Views on Raksha Bandhan from B-Town


Raksha Bandhan also known as Rakhi Purnima or Rakhi festival is an ancient Indian festival. It celebrates the bond of love and affection between a sister and a brother. As per ritual, the sister ties a thread (known as Rakhi) on the wrist of his brother and marks a tilak on his forehead. The brother promises to always protect his sister. While for celebrations, fairs are held in most of the towns, where beautiful rakhis are sold. Women and girls visit these fairs and select their favorite rakhi. Some girls prefer to make rakhi of their own.
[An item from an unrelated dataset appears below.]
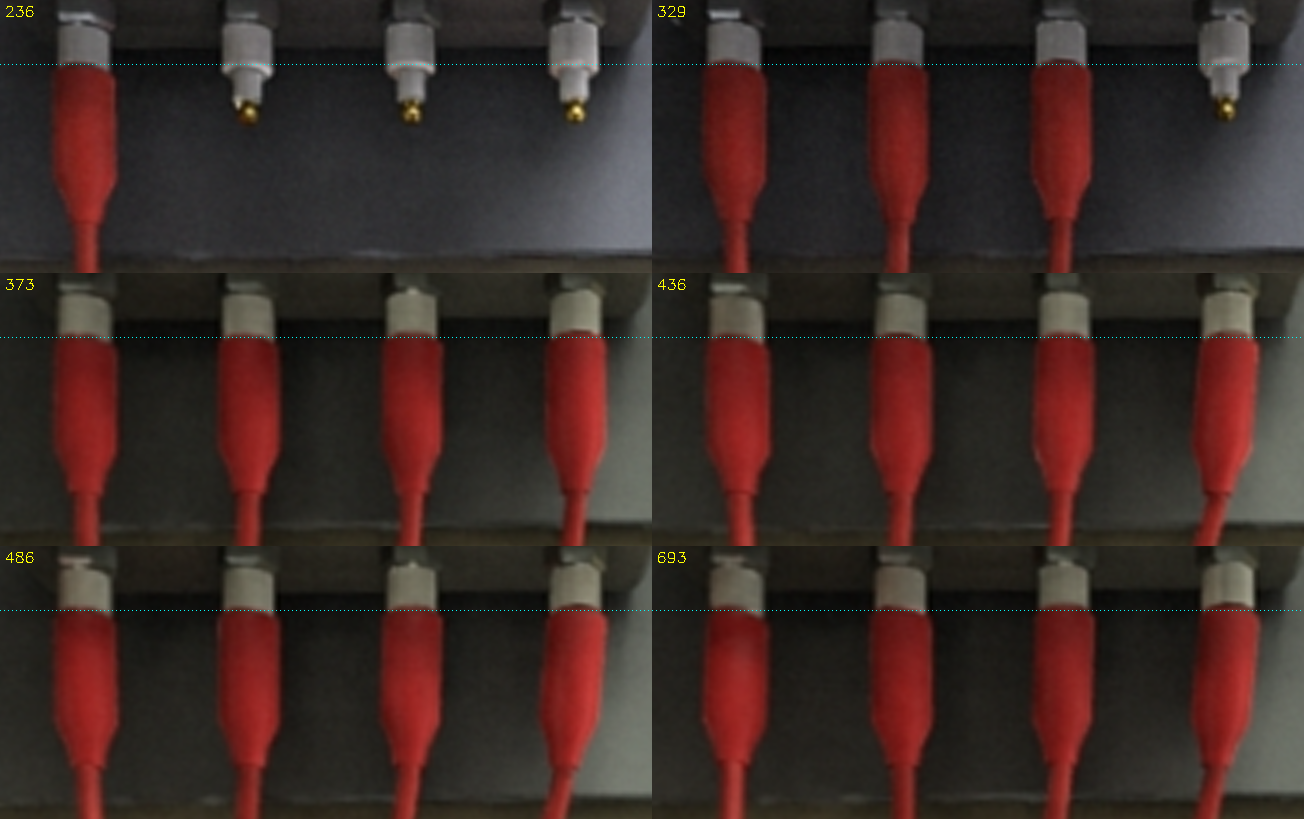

Chandan Roy Sanyal: “It’s been long time celebrating Raksha Bandhan now. But according to the ongoing scenario of our society it’s been important to showcase the value of a sister. The society is been taking a reverse gear, women need to be nurtured and protected from the evils and who else is there, than a dear brother for her protection.”

Mahika Sharma: “Raksha Bandhan reinforces the love between a brother and a sister. It is the duty of every brother to protect his sister. The sister keeps praying for the well-being, success, and safety of her brother. The brother promises to safeguard his sister under all circumstances. It helps to build a healthy family relationship. Wish I could have a brother but I am really happy to have elder sister, she protects and loves me every now and than. For me its a sibling festival never mind if it’s bhai-bhai, sister-sister or brother-sister.”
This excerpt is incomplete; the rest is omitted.